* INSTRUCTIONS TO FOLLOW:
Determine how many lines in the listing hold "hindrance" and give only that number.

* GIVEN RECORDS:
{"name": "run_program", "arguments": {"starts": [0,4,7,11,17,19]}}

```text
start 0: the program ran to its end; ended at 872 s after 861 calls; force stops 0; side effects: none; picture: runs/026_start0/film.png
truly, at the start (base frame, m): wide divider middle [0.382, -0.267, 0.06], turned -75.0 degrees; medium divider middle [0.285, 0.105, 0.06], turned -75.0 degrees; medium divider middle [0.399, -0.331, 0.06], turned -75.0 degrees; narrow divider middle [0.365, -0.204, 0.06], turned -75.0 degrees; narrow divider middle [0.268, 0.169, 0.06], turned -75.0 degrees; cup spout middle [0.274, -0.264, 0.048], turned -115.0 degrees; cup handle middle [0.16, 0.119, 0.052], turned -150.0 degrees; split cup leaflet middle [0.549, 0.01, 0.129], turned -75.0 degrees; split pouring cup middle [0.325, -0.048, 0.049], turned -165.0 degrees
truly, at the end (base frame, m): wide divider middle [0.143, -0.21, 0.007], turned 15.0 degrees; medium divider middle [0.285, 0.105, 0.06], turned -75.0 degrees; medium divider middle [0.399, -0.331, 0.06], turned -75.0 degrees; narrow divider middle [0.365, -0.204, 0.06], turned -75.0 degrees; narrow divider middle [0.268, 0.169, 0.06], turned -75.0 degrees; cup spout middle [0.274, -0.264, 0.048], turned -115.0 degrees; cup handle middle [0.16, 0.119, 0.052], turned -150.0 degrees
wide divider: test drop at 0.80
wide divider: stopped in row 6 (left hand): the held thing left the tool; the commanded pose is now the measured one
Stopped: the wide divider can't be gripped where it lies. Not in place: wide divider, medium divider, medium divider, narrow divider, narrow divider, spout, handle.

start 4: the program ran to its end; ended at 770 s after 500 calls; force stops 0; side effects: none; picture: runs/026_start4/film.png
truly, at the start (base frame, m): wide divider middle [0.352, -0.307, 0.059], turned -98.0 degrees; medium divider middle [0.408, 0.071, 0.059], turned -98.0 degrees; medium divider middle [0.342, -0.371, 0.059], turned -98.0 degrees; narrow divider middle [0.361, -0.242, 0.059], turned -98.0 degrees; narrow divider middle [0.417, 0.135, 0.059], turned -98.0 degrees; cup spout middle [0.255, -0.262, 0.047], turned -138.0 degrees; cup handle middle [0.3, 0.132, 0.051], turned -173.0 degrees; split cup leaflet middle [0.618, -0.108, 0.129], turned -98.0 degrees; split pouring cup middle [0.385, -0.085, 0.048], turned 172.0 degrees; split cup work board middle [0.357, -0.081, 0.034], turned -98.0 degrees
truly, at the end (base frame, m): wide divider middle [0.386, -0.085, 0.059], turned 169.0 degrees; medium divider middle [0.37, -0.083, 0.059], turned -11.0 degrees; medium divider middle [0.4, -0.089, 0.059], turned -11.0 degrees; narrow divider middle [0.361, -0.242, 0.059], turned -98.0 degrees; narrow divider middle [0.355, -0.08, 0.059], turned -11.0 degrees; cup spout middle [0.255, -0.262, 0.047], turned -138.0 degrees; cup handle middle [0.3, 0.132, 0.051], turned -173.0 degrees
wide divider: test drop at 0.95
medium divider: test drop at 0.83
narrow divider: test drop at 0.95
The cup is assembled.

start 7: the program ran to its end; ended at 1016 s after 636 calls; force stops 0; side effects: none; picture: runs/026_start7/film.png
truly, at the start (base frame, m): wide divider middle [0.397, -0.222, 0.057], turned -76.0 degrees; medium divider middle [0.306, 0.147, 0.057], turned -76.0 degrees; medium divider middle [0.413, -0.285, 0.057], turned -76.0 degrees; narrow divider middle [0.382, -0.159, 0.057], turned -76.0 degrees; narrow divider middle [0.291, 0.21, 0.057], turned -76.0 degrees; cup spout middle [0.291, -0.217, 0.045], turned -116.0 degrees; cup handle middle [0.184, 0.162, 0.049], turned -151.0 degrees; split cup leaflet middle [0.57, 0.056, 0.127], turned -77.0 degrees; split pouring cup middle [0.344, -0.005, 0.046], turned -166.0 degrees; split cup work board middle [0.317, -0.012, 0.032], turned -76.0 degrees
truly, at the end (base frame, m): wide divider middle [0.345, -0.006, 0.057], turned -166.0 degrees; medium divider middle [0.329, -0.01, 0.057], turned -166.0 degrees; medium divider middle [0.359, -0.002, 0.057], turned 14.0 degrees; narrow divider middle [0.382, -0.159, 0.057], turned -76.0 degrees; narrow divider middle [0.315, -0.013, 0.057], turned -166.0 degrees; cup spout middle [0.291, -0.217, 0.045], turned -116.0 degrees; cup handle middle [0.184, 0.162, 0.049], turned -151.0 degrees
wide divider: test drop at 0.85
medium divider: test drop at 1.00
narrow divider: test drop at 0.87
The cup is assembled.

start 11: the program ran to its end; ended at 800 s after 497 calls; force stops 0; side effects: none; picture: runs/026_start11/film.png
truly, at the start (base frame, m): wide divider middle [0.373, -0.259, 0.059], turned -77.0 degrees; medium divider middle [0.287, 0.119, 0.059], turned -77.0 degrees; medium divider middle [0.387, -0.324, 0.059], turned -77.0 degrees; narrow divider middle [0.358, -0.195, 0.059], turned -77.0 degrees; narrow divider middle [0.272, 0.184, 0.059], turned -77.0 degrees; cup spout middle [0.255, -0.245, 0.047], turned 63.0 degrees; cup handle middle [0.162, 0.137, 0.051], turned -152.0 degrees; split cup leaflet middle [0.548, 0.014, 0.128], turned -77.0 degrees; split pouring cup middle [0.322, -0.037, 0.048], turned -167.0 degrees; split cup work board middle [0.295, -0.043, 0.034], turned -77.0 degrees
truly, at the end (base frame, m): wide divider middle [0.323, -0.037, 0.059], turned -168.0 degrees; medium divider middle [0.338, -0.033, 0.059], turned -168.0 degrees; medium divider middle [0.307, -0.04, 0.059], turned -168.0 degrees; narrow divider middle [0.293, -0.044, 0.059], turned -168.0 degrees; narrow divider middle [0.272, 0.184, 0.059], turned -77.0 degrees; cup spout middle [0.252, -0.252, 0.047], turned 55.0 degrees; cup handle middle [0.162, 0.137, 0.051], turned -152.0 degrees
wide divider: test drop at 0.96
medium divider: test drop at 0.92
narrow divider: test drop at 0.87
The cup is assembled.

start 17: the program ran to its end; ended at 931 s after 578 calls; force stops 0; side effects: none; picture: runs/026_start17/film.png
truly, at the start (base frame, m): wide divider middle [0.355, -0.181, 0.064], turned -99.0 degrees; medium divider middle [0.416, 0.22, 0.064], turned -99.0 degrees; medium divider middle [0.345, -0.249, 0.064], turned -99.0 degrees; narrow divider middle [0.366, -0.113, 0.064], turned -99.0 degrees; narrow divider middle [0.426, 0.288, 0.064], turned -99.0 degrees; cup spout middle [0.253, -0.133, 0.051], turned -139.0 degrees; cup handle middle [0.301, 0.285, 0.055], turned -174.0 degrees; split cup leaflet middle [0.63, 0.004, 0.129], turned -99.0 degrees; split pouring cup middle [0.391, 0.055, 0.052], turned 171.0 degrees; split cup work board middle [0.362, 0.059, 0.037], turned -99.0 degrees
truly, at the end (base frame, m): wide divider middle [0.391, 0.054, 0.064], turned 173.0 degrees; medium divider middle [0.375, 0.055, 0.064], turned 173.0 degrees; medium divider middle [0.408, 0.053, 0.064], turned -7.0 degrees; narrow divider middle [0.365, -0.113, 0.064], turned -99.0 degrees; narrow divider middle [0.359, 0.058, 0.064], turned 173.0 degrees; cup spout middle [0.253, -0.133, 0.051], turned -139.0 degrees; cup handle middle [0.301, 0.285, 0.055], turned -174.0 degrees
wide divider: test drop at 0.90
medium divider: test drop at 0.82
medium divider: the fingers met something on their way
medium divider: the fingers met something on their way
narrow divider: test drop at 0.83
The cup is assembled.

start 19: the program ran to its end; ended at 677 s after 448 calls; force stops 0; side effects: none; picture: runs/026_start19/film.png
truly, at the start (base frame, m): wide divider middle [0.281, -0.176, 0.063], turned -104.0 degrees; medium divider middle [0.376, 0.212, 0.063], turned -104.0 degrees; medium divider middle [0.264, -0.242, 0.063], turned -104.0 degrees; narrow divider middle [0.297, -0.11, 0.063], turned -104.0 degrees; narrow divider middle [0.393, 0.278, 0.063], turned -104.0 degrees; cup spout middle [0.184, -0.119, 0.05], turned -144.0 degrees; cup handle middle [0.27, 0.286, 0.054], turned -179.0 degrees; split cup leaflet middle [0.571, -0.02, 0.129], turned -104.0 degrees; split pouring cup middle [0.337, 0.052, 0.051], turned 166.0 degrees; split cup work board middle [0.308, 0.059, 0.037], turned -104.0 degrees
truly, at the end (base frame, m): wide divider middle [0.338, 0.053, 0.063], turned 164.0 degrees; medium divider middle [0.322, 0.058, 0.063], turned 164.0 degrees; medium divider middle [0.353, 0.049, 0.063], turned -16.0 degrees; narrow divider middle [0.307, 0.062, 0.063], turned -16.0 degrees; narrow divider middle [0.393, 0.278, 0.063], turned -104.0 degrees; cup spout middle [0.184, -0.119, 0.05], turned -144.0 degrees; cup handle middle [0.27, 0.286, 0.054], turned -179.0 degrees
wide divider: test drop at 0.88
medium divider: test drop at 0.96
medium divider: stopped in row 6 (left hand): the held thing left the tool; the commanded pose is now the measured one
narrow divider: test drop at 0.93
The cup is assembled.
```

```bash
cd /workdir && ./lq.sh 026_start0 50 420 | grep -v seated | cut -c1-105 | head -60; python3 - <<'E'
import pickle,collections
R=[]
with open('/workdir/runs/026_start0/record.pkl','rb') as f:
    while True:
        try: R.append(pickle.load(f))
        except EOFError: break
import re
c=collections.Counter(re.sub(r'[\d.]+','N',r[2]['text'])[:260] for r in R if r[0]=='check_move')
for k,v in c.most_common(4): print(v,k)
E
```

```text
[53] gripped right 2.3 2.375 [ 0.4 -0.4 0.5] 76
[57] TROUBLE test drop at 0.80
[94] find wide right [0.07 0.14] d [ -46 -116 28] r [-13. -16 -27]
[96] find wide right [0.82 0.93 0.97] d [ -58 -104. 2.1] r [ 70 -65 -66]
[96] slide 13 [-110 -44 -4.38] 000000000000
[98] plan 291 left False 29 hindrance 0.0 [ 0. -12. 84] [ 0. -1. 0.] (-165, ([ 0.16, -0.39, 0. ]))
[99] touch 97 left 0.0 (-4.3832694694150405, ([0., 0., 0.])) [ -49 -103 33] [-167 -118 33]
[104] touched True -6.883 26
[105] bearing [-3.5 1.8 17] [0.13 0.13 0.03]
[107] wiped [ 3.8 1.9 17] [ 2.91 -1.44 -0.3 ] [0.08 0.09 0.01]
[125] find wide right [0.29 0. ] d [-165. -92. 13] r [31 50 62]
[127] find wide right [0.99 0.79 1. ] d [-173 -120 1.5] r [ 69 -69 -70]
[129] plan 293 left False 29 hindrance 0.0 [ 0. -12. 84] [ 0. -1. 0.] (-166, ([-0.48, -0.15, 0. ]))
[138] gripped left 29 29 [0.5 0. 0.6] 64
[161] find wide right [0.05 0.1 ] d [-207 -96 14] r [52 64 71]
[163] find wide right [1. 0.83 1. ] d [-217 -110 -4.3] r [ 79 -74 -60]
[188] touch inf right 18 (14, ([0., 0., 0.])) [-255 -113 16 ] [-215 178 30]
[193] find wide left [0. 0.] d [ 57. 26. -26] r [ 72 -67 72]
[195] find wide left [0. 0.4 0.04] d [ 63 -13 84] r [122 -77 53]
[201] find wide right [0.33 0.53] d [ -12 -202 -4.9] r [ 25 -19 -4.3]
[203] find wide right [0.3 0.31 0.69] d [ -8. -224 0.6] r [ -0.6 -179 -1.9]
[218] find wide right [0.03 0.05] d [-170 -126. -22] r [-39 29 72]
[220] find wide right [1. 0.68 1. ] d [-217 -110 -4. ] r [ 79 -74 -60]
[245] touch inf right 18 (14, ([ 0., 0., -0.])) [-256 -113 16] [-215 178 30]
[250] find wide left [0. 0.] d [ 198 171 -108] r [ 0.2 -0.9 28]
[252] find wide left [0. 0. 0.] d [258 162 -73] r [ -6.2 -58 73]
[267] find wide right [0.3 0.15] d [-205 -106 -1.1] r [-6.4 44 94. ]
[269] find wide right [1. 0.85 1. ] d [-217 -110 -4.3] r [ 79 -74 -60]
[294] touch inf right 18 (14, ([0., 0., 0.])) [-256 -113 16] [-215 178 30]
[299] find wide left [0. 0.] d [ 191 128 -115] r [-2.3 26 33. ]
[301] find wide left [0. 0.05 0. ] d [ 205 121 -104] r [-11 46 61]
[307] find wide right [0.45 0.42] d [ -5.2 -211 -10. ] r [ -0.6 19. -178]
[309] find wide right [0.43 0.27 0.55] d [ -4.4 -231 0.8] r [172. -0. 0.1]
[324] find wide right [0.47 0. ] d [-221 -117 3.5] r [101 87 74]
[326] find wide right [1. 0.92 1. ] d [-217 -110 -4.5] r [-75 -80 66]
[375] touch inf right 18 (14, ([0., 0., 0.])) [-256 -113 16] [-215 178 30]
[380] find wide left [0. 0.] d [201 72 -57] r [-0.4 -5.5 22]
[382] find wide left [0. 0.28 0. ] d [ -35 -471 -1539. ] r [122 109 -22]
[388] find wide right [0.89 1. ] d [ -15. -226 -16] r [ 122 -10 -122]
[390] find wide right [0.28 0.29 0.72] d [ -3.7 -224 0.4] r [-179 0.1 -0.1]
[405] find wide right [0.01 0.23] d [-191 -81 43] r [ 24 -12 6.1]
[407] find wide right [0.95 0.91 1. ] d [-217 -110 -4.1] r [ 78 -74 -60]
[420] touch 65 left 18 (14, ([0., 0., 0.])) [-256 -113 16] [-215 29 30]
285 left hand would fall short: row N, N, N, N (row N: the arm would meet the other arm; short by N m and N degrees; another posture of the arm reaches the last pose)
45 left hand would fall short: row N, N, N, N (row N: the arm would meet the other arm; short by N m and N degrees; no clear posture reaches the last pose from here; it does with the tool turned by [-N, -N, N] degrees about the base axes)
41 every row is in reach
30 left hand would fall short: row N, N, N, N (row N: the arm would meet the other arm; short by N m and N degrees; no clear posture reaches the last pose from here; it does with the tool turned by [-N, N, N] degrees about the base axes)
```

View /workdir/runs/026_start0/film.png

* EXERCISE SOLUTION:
2